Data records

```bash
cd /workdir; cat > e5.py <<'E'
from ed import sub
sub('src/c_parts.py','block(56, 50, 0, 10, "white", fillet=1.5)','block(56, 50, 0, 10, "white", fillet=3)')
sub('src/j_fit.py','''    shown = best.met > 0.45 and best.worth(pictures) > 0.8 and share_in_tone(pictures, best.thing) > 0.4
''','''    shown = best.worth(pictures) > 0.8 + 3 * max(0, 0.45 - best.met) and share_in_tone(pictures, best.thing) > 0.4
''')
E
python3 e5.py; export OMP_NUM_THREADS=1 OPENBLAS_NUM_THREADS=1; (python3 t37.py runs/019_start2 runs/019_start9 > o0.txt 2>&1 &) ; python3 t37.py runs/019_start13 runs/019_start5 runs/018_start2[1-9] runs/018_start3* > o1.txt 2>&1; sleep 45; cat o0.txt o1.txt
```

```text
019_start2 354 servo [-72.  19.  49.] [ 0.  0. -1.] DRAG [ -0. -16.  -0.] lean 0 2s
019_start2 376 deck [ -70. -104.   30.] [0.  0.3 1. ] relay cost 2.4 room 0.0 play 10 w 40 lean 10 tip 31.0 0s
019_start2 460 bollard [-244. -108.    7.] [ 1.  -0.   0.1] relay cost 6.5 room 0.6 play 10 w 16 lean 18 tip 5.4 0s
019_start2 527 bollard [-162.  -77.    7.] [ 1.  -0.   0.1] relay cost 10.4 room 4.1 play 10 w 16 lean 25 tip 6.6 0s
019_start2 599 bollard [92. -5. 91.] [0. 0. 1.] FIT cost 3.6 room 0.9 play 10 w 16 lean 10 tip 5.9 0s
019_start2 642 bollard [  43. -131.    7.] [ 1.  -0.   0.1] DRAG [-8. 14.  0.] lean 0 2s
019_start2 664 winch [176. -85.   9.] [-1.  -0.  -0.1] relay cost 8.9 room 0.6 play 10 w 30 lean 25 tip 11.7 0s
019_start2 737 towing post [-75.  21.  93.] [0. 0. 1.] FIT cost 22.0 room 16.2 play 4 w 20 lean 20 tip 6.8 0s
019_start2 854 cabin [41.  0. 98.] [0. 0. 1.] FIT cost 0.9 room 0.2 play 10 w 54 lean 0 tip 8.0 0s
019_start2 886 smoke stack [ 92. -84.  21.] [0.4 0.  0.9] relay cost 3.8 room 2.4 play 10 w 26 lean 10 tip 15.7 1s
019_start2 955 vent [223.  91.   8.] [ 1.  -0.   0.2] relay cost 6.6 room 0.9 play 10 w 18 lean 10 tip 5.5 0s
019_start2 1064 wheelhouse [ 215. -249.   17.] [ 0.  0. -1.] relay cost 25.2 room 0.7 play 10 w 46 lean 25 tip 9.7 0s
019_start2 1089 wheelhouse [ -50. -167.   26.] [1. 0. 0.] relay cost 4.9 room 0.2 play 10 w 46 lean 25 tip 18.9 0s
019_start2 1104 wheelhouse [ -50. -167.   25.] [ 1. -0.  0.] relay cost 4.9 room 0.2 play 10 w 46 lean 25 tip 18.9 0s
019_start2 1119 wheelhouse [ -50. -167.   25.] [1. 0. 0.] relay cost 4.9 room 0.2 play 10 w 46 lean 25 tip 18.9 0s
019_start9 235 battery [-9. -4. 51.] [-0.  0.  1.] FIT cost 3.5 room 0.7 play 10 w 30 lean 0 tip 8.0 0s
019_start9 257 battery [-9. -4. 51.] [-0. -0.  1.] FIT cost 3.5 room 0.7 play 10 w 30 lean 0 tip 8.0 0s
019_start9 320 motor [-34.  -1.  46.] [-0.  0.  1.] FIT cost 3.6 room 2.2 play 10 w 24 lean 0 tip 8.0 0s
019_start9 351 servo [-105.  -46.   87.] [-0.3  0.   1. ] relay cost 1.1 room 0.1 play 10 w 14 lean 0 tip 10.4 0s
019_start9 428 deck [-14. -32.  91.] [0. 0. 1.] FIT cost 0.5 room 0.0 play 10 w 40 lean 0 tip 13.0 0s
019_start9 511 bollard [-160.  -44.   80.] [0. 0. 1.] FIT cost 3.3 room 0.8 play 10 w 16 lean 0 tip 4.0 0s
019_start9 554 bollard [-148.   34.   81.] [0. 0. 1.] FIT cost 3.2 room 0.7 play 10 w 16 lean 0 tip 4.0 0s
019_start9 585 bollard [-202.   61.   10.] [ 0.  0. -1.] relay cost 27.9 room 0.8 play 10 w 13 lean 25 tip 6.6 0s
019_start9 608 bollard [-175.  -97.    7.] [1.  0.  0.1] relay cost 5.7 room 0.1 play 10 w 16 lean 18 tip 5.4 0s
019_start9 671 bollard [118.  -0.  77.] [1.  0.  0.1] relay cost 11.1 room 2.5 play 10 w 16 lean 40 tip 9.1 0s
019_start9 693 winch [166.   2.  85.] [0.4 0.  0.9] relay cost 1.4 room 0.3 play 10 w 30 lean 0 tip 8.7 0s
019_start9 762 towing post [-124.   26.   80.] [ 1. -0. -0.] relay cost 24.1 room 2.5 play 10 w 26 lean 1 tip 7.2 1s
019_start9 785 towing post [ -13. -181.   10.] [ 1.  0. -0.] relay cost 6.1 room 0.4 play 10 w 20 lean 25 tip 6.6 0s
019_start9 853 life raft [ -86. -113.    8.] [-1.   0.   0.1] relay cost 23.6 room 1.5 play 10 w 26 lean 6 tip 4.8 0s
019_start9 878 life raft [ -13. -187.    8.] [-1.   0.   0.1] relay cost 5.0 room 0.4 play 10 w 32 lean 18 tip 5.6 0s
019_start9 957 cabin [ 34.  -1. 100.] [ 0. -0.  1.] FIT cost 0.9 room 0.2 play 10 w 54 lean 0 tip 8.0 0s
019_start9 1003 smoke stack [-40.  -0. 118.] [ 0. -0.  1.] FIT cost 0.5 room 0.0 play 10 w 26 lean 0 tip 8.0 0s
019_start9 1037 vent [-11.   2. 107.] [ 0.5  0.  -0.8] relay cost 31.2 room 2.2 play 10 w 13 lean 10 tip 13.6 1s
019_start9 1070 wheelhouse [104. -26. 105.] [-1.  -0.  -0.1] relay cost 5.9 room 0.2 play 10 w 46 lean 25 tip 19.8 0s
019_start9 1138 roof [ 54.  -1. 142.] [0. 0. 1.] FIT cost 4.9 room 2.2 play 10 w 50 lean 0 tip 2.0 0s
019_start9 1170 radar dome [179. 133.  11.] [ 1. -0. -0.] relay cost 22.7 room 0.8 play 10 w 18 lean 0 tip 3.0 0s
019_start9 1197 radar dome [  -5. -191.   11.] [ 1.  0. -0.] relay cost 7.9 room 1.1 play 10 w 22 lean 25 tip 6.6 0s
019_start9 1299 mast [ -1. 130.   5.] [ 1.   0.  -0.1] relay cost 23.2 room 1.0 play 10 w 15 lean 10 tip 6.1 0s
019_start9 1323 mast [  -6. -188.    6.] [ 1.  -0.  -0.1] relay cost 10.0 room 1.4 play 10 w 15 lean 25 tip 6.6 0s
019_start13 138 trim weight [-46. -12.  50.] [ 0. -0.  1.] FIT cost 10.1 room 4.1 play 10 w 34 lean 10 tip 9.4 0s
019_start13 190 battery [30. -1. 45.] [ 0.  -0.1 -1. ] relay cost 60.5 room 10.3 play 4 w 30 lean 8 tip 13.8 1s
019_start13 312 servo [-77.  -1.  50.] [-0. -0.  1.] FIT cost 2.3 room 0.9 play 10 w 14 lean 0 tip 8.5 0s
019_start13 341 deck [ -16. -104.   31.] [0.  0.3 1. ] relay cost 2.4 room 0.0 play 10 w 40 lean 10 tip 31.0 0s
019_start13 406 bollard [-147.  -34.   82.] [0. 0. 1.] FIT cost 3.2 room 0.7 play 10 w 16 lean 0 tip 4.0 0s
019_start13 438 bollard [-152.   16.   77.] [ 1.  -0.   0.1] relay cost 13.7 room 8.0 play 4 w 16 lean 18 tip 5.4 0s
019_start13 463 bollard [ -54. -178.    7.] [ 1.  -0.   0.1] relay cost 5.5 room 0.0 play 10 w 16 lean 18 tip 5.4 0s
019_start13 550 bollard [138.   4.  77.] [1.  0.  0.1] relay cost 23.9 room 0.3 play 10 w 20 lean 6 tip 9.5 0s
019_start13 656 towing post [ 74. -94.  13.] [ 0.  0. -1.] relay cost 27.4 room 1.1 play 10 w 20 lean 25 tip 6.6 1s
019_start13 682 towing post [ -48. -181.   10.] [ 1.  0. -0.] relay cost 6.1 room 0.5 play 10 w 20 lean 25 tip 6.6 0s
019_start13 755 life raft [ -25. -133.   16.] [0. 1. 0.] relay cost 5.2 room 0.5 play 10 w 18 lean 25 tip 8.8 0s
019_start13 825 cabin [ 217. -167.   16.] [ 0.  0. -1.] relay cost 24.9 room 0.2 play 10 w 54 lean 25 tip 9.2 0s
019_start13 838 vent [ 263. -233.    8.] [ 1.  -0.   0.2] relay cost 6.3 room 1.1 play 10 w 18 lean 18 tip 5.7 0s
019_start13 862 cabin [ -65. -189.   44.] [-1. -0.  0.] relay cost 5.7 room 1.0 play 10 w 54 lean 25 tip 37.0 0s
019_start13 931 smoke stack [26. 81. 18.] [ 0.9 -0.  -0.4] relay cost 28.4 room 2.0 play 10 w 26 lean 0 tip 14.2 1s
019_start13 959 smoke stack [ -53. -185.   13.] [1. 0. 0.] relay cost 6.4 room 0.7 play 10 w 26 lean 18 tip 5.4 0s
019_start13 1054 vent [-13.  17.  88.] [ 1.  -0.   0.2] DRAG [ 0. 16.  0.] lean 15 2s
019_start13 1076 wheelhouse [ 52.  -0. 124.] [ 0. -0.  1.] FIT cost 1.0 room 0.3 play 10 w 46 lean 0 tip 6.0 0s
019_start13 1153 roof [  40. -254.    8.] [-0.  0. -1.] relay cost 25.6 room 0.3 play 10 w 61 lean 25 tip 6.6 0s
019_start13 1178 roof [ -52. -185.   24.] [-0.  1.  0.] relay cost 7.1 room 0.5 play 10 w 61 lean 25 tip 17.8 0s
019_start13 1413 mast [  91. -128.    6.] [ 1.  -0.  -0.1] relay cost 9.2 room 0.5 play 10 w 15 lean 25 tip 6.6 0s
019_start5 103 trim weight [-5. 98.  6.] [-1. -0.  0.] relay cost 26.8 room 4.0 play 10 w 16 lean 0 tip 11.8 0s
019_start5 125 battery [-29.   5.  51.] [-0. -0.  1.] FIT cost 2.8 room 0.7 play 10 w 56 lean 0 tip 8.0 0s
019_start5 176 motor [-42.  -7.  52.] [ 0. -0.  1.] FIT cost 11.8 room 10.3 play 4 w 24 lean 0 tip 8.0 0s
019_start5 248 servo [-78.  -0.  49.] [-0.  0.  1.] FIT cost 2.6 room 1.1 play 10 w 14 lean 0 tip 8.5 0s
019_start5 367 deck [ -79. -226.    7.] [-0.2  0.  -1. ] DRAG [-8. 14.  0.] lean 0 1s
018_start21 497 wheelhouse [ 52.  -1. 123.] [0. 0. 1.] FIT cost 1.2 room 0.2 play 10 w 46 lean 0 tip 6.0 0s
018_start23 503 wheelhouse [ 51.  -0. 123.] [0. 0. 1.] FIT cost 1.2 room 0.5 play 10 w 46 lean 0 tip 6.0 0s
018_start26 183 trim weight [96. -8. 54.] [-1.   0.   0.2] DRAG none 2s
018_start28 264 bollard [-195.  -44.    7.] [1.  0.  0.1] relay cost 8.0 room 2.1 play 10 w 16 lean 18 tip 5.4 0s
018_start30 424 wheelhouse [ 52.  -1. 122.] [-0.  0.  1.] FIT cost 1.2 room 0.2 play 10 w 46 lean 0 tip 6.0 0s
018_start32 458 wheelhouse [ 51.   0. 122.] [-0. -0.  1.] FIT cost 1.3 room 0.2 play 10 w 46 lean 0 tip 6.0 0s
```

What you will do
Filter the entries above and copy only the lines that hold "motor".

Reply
019_start9 320 motor [-34.  -1.  46.] [-0.  0.  1.] FIT cost 3.6 room 2.2 play 10 w 24 lean 0 tip 8.0 0s
019_start5 176 motor [-42.  -7.  52.] [ 0. -0.  1.] FIT cost 11.8 room 10.3 play 4 w 24 lean 0 tip 8.0 0s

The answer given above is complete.